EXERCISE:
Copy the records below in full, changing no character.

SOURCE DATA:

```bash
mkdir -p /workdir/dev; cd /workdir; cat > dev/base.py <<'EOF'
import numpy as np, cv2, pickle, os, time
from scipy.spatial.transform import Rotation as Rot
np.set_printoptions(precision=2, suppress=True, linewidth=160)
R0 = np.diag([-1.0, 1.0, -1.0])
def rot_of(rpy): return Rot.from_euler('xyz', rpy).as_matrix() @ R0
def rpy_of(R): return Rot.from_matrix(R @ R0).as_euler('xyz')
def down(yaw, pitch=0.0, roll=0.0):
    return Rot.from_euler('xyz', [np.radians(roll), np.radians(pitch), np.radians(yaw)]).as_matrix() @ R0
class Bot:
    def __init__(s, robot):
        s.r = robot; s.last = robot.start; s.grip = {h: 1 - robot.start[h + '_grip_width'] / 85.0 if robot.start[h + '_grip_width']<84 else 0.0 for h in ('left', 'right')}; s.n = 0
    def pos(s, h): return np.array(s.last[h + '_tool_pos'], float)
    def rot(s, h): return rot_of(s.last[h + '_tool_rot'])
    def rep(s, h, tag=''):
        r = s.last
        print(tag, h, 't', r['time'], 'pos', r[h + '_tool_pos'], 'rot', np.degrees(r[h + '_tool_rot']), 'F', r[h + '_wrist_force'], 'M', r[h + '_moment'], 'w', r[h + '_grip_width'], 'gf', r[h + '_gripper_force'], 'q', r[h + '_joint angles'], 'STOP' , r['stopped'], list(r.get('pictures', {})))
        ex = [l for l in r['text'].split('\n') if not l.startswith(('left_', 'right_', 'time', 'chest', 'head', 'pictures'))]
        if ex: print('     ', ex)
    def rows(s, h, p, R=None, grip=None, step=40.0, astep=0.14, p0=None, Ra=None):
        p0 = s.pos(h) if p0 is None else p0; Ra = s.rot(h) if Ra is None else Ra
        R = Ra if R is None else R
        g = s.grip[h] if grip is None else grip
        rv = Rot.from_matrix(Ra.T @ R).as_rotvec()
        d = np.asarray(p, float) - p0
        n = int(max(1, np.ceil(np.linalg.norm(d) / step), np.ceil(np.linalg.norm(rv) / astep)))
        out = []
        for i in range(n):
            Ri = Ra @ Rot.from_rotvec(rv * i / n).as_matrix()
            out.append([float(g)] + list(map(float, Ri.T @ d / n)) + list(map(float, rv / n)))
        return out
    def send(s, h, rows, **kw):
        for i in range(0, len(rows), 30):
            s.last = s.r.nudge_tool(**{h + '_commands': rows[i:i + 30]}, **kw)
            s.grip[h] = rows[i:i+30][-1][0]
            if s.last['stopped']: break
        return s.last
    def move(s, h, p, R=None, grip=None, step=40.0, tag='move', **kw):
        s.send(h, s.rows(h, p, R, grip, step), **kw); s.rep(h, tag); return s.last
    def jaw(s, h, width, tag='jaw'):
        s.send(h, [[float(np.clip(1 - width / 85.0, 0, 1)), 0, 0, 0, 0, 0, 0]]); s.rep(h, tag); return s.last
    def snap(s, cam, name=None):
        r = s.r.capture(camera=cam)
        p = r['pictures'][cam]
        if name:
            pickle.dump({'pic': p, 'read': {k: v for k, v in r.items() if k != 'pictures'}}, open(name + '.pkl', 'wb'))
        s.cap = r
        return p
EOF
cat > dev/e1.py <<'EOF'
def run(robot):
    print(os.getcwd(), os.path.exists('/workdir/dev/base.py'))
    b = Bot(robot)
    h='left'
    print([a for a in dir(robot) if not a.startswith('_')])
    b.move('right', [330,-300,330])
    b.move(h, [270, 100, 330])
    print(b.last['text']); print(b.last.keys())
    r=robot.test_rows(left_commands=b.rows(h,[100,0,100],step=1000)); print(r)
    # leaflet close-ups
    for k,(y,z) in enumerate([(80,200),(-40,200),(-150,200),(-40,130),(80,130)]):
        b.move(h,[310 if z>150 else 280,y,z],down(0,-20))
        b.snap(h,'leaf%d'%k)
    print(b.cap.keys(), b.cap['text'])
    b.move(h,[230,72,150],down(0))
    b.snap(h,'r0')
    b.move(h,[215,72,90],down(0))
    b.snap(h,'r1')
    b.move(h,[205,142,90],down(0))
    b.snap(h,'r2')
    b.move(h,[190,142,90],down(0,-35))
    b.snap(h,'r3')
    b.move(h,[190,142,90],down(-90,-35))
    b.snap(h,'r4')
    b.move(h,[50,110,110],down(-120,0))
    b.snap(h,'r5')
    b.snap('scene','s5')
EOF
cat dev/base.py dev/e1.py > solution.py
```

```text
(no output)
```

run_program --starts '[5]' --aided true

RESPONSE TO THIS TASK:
```bash
mkdir -p /workdir/dev; cd /workdir; cat > dev/base.py <<'EOF'
import numpy as np, cv2, pickle, os, time
from scipy.spatial.transform import Rotation as Rot
np.set_printoptions(precision=2, suppress=True, linewidth=160)
R0 = np.diag([-1.0, 1.0, -1.0])
def rot_of(rpy): return Rot.from_euler('xyz', rpy).as_matrix() @ R0
def rpy_of(R): return Rot.from_matrix(R @ R0).as_euler('xyz')
def down(yaw, pitch=0.0, roll=0.0):
    return Rot.from_euler('xyz', [np.radians(roll), np.radians(pitch), np.radians(yaw)]).as_matrix() @ R0
class Bot:
    def __init__(s, robot):
        s.r = robot; s.last = robot.start; s.grip = {h: 1 - robot.start[h + '_grip_width'] / 85.0 if robot.start[h + '_grip_width']<84 else 0.0 for h in ('left', 'right')}; s.n = 0
    def pos(s, h): return np.array(s.last[h + '_tool_pos'], float)
    def rot(s, h): return rot_of(s.last[h + '_tool_rot'])
    def rep(s, h, tag=''):
        r = s.last
        print(tag, h, 't', r['time'], 'pos', r[h + '_tool_pos'], 'rot', np.degrees(r[h + '_tool_rot']), 'F', r[h + '_wrist_force'], 'M', r[h + '_moment'], 'w', r[h + '_grip_width'], 'gf', r[h + '_gripper_force'], 'q', r[h + '_joint angles'], 'STOP' , r['stopped'], list(r.get('pictures', {})))
        ex = [l for l in r['text'].split('\n') if not l.startswith(('left_', 'right_', 'time', 'chest', 'head', 'pictures'))]
        if ex: print('     ', ex)
    def rows(s, h, p, R=None, grip=None, step=40.0, astep=0.14, p0=None, Ra=None):
        p0 = s.pos(h) if p0 is None else p0; Ra = s.rot(h) if Ra is None else Ra
        R = Ra if R is None else R
        g = s.grip[h] if grip is None else grip
        rv = Rot.from_matrix(Ra.T @ R).as_rotvec()
        d = np.asarray(p, float) - p0
        n = int(max(1, np.ceil(np.linalg.norm(d) / step), np.ceil(np.linalg.norm(rv) / astep)))
        out = []
        for i in range(n):
            Ri = Ra @ Rot.from_rotvec(rv * i / n).as_matrix()
            out.append([float(g)] + list(map(float, Ri.T @ d / n)) + list(map(float, rv / n)))
        return out
    def send(s, h, rows, **kw):
        for i in range(0, len(rows), 30):
            s.last = s.r.nudge_tool(**{h + '_commands': rows[i:i + 30]}, **kw)
            s.grip[h] = rows[i:i+30][-1][0]
            if s.last['stopped']: break
        return s.last
    def move(s, h, p, R=None, grip=None, step=40.0, tag='move', **kw):
        s.send(h, s.rows(h, p, R, grip, step), **kw); s.rep(h, tag); return s.last
    def jaw(s, h, width, tag='jaw'):
        s.send(h, [[float(np.clip(1 - width / 85.0, 0, 1)), 0, 0, 0, 0, 0, 0]]); s.rep(h, tag); return s.last
    def snap(s, cam, name=None):
        r = s.r.capture(camera=cam)
        p = r['pictures'][cam]
        if name:
            pickle.dump({'pic': p, 'read': {k: v for k, v in r.items() if k != 'pictures'}}, open(name + '.pkl', 'wb'))
        s.cap = r
        return p
EOF
cat > dev/e1.py <<'EOF'
def run(robot):
    print(os.getcwd(), os.path.exists('/workdir/dev/base.py'))
    b = Bot(robot)
    h='left'
    print([a for a in dir(robot) if not a.startswith('_')])
    b.move('right', [330,-300,330])
    b.move(h, [270, 100, 330])
    print(b.last['text']); print(b.last.keys())
    r=robot.test_rows(left_commands=b.rows(h,[100,0,100],step=1000)); print(r)
    # leaflet close-ups
    for k,(y,z) in enumerate([(80,200),(-40,200),(-150,200),(-40,130),(80,130)]):
        b.move(h,[310 if z>150 else 280,y,z],down(0,-20))
        b.snap(h,'leaf%d'%k)
    print(b.cap.keys(), b.cap['text'])
    b.move(h,[230,72,150],down(0))
    b.snap(h,'r0')
    b.move(h,[215,72,90],down(0))
    b.snap(h,'r1')
    b.move(h,[205,142,90],down(0))
    b.snap(h,'r2')
    b.move(h,[190,142,90],down(0,-35))
    b.snap(h,'r3')
    b.move(h,[190,142,90],down(-90,-35))
    b.snap(h,'r4')
    b.move(h,[50,110,110],down(-120,0))
    b.snap(h,'r5')
    b.snap('scene','s5')
EOF
cat dev/base.py dev/e1.py > solution.py
```

```text
(no output)
```

run_program --starts '[5]' --aided true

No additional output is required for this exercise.